To know what to declare private or shared you have to ask yourself which variables are being written to. If a variable is not being written to then normally you want it to be shared. In your case the variable x does not change so you should declare it shared. The variable i, however, does change so normally you should declare it private so to fix your function you could do
#pragma omp parallel reduction(+:sum) private(i) shared(x)
{
#pragma omp for
for(i = 0; i<x; i++){
sum += sin(x*i) / cos(x*i+1.0);
}
}
However, OpenMP automatically makes the iterator of a parallel for region private and variables declared outside of parallel regions are shared by default so for your parallel function you can simply do
#pragma omp parallel for reduction(+:sum)
for(i = 0; i<x; i++){
sum += sin(x*i) / cos(x*i+1.0);
}
Notice that the only difference between this and your serial code is the pragma statment. OpenMP is designed so that you don't have to change your code except for pragma statments.
When it comes to arrays as long as each iteration of a parallel for loop acts on a different array element then you don't have to worry about shared and private. So you can write your private_a function simply as
#pragma omp parallel for
for(i = 0; i<n; i++){
y2[i] = sin(a[i]) / cos(a[n-i]+1.0);
}
and once again it is the same as your serial_a function except for the pragma statement.

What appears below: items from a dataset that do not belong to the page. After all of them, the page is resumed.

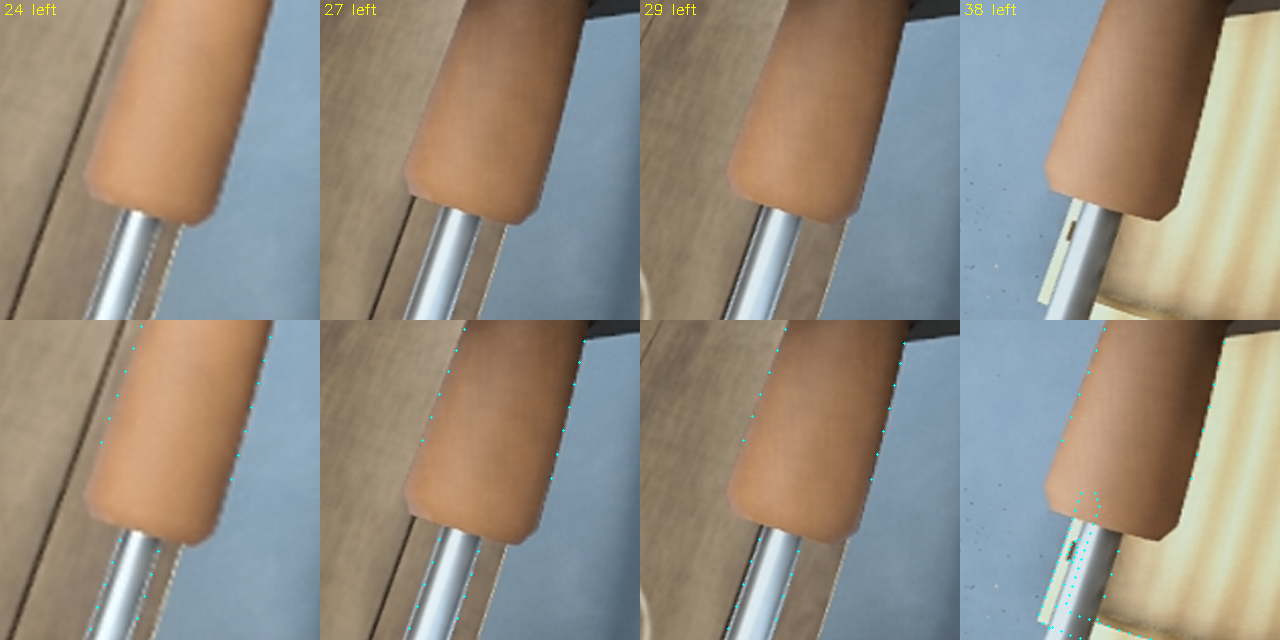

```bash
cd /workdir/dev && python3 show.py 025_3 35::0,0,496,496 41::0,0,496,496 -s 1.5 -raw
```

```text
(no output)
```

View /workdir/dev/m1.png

But be careful with assuming iterators are private. Consider the following double loop
for(i=0; i<n; i++) {
for(j=0; j<m; j++) {
//
}
}
If you use #pragma parallel for with that the i iterator will be made private but the j iterator will be shared. This is because the parallel for only applies to the outer loop over i and since j is shared by default it is not made private. In this case you would need to explicitly declare j private like this #pragma parallel for private(j).